I think it would be needlessly reductive and provocative to say it was "only" capitalist, but yes, basically, though I would describe it differently during different periods. The existence of capitalism is not itself the reference point I would use to determine the progress of a revolution, but the active prioritization of instituting proletarian political power (not representatives of the proletariat, or bureaucrats that start their career as workers, but people elected directly from soviets/workers councils, who will return to work in those places after they are recalled) over the social form inherited by the revolution.
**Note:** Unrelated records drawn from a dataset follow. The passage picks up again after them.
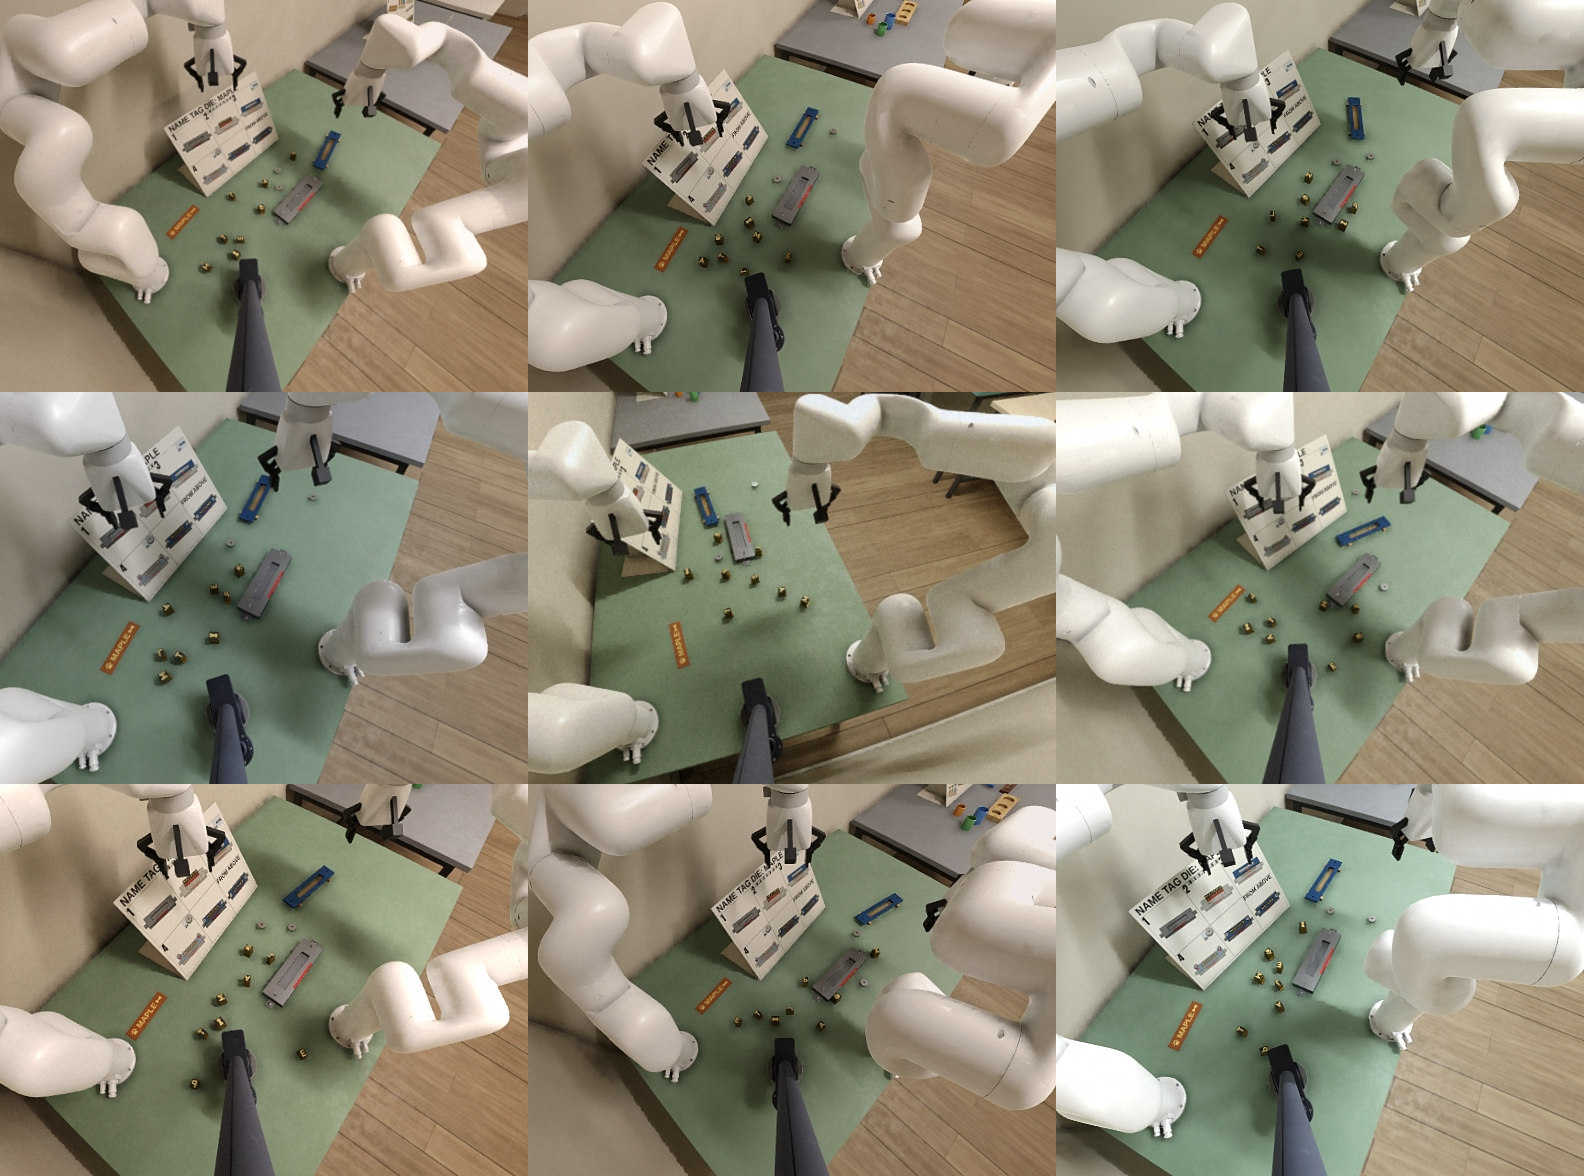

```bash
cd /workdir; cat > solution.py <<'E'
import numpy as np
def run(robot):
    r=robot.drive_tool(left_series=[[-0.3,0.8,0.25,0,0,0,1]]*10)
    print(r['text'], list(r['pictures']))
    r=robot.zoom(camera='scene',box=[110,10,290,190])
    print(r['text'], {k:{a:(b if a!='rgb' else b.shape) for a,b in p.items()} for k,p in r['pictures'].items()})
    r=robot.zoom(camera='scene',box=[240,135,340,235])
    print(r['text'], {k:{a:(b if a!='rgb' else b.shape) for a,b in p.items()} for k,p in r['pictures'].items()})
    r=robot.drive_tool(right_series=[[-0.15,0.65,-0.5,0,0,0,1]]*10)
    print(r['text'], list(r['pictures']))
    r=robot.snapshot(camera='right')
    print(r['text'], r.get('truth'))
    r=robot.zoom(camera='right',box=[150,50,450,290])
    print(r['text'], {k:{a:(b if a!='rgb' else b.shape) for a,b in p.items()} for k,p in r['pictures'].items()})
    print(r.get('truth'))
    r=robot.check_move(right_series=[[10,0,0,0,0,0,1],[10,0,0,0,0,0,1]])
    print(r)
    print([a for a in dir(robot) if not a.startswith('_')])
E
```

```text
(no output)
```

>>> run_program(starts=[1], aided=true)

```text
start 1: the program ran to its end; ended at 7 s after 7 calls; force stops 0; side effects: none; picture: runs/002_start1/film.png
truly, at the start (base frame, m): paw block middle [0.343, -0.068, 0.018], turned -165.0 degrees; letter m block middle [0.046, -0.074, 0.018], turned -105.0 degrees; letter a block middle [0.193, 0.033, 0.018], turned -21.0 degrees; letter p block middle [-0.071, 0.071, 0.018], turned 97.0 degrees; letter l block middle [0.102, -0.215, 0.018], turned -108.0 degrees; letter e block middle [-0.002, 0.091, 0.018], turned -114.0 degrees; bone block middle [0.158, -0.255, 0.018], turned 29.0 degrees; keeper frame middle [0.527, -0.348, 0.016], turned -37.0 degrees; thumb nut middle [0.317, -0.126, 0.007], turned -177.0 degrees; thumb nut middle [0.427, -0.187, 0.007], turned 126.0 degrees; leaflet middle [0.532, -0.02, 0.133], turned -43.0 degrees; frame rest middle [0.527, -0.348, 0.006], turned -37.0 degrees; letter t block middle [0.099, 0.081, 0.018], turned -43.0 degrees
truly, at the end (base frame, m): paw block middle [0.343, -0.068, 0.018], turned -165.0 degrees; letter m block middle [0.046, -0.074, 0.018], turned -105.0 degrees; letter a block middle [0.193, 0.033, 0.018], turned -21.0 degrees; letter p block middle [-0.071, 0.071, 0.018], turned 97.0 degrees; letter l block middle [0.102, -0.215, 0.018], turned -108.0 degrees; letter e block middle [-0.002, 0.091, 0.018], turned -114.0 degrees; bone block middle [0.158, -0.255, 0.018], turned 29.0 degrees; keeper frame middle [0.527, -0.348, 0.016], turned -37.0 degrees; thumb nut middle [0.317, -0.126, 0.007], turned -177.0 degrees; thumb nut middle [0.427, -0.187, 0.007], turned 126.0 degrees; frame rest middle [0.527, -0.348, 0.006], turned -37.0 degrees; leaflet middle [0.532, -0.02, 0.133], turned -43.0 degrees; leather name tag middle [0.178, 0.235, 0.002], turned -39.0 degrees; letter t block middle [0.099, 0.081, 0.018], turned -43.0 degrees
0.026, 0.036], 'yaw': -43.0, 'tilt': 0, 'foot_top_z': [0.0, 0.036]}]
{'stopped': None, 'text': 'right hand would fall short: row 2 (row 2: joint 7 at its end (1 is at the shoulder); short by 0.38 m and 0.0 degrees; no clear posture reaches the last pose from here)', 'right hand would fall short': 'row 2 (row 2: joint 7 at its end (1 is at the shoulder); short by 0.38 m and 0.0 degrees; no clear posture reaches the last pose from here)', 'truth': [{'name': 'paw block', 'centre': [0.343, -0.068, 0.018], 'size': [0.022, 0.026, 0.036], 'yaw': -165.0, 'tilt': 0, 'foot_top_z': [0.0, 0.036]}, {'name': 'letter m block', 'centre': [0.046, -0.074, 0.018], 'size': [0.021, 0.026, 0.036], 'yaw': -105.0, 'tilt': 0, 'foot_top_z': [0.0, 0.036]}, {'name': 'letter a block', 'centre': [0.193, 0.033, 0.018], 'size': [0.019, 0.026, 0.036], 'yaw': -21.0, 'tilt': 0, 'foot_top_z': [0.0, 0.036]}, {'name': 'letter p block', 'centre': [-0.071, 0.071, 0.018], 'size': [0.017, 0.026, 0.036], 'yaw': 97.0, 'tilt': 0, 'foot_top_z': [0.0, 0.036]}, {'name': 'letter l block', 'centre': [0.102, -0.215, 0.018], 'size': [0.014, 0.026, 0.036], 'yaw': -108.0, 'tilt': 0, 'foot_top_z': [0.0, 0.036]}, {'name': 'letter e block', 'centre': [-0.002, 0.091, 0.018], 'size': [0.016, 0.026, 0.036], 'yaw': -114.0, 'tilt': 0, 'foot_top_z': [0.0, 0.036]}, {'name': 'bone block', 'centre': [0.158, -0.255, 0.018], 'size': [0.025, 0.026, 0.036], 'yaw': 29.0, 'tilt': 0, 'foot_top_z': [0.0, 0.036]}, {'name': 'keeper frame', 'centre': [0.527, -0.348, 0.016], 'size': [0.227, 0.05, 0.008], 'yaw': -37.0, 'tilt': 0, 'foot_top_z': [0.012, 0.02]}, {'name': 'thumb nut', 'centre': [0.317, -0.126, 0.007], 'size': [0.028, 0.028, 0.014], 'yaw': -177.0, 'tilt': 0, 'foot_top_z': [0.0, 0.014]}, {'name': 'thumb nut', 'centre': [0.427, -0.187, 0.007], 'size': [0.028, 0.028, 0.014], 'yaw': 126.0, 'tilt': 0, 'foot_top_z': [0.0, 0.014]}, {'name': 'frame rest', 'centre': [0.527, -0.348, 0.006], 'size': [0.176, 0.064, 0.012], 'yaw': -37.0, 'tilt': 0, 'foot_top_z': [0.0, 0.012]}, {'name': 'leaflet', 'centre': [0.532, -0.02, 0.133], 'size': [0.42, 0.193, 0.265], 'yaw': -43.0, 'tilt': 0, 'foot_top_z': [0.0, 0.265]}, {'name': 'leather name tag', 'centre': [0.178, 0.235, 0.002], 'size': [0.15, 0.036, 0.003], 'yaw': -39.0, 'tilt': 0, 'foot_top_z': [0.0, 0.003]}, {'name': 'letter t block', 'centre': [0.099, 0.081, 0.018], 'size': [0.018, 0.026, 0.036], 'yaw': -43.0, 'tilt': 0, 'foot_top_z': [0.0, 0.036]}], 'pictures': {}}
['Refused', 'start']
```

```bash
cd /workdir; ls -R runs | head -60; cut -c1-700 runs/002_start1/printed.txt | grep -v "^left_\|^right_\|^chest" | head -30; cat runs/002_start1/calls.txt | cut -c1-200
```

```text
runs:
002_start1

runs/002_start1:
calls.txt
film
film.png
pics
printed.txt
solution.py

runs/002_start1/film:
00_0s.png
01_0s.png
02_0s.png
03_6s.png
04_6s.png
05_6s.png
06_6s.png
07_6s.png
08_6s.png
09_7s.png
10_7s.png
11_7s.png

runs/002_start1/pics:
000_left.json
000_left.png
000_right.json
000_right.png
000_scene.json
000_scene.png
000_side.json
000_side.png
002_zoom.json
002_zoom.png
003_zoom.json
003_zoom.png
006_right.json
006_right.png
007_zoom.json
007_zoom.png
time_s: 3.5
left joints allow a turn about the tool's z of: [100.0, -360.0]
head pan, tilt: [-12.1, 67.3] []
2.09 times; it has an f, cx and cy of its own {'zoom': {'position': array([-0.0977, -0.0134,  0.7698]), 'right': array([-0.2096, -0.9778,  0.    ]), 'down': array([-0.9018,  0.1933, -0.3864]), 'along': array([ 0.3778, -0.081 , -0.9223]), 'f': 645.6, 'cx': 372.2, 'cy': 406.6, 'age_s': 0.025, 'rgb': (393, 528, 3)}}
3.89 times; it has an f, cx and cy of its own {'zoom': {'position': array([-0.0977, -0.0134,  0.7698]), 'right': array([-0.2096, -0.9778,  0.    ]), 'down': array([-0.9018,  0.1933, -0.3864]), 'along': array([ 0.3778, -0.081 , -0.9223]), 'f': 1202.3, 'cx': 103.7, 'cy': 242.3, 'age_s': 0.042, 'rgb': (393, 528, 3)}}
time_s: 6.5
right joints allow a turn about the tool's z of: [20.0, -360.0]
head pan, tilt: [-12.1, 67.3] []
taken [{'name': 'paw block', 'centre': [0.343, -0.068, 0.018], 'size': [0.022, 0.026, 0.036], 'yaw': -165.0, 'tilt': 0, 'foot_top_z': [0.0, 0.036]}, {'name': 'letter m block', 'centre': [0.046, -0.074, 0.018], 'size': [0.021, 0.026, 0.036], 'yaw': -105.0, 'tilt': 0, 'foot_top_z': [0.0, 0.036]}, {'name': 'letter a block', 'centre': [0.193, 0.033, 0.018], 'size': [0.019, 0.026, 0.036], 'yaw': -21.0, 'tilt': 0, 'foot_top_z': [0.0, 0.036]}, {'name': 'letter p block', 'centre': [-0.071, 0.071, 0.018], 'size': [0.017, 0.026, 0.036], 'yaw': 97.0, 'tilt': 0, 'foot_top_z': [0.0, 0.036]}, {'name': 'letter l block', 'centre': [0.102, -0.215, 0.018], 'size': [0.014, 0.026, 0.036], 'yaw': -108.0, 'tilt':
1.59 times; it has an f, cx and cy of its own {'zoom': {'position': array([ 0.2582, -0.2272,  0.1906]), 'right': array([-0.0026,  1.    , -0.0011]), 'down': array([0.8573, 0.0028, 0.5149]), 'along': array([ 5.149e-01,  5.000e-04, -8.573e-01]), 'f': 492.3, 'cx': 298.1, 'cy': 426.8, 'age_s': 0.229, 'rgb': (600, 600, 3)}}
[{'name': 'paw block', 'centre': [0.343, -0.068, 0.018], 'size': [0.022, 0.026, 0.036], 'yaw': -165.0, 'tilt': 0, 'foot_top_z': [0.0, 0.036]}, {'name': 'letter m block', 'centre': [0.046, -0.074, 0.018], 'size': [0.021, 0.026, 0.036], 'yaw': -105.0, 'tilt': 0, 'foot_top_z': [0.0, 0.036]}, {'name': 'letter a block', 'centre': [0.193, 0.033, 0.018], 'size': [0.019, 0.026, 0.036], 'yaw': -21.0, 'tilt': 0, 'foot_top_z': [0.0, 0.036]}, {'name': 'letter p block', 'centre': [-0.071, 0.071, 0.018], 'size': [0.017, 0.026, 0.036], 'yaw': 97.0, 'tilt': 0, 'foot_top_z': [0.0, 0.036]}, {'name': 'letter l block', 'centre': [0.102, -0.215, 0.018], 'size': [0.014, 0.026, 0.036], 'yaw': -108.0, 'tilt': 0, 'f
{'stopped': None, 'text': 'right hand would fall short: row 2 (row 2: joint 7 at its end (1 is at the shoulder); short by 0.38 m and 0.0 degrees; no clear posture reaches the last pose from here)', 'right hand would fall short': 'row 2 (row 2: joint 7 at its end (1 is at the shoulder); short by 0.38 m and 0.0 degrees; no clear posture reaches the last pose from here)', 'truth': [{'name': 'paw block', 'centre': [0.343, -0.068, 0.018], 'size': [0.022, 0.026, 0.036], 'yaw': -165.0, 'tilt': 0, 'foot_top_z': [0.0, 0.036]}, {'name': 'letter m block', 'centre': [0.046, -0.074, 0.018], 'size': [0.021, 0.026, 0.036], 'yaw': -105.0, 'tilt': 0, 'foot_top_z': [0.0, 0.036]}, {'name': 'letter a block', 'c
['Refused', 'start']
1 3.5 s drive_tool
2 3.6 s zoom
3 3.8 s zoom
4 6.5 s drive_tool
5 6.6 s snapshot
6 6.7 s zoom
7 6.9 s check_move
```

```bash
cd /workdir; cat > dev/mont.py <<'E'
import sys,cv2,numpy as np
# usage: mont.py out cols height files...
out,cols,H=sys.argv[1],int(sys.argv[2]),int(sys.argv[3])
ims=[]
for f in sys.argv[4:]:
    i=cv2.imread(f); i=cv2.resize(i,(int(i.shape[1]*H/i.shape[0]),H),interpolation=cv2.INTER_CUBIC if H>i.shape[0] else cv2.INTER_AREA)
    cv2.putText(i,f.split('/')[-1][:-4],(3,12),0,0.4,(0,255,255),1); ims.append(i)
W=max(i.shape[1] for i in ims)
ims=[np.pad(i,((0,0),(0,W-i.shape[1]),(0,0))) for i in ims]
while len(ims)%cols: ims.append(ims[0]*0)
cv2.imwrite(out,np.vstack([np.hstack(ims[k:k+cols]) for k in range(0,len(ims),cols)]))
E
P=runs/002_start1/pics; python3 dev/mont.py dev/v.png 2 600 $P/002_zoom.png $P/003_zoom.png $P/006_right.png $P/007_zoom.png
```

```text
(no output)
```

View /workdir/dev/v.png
I think 1917 to around ~1930 or so it could be accurately described as a dictatorship of the proletariat. There was a revolutionary party and armed force the successes and failures of which were largely determined by attempts to balance the political authority of the proletariat and peasants with the survival of the proletariat and peasants in the face of counterrevolution and civil war. In this stage the government had no illusions about having somehow become a socialist society simply because socialists seized the tsarist state machinery. The trials of the civil war led to restrictions on proletarian political power, the necessities of which should be analyzed and reconsidered but are not necessary to argue over ad infinitum as a lot of people like to do. Decisions were made by the bolsheviks to preserve and utilize many tsarist state mechanisms and to check the power of the communes themselves so that the dictatorship of the proletariat might survive and allow for proletarian rule that might allow for the restructuring of society such that wage-labor and commodity production were abolished. That did not happen. Attributing it moralistically to a betrayal by the bolsheviks is useless, the revolution was extremely vulnerable and hard decisions with unforeseen consequences needed to be made, though I do think as far as speculation and reconsideration can be helpful there is something to be said about the exclusion and the persecution of the Worker's Opposition as being a major role in the weakening of an already fragile DotP. The demands and positions of the Worker's Opposition would have introduced instability during a time of extremely high stakes, but in a revolutionary period of extremely high stakes one of the dangers as urgent as avoiding violent destruction seems consistently to be the undermining of proletarian & peasant political power under the illusion that it can be reinstituted later by decree of a party that is revolutionary but not composed of the revolutionary subject. Consolidation is necessary for survival but survival of the existing governing apparatus does not mean survival of the revolution.
In one of Lenin's last writings, he suggested expanding the responsibility and powers of the Worker's and Peasant's Inspectorate enormously so that they would be merged with the Central Control Commission and attend politburo meetings alongside the Central Committee and be informed and have say in decisions, as well as the expansion of the Politburo by 50-150 members drawn from the working class(https://www.marxists.org/archive/lenin/works/1922/dec/testamnt/congress.htm),
and a more explicit dilineation of what Central Committee meetings would consist of and what members' mutual responsibilities would be. He expressed his fears that failing to overhaul the existing system would lead to the preservation of tsarist state mechanisms and the danger that the Central Committee needed to be restructured so as to "... not allow anybody's authority without exception, neither that of the General Secretary [Stalin] nor of any other member of the Central Committee, to prevent them from putting questions, verifying documents, and, in general, from keeping themselves fully informed of all things and from exercising the strictest control over the proper conduct of affairs."
This last point is especially relevant, as Lenin's "Last Testament" which criticized Trotsky, called for Stalin's recall, and general clarification of the administrative bodies roles and functions so as to eliminate excess bureaucracy and caution against splits. Authorship of his testament is disputed based on the claim that Lenin was too ill at this time to dictate it to his wife or his writer, but even if he was not the author the most reasonable theory is that if it was not written by Lenin it was written by his wife who was herself deeply familiar with the people and functions of the Central Committee.
Because of how significant the assessment and critique of this text was, it was only read to each Central Committee member individually and note-taking was banned. Circulation of the text was banned and considered a counter-revolutionary crime all through the Stalin period.
None of this is intended to rehash old useless bickering that claims if only Lenin had survived the revolution would have survived, or that Stalin was personally responsible for killing the revolution, both being absurd and reductive claims making an enormous amount of history contingent on the inclinations and words of a few men. But because Lenin's words command authority, it is helpful to cite him to demonstrate that far from being some kind of revisionism or ultraism, these were concerns held by the bolsheviks themselves, not to mention the proletariat and peasants who had to live and die with the consequences of so many compromises made in their name.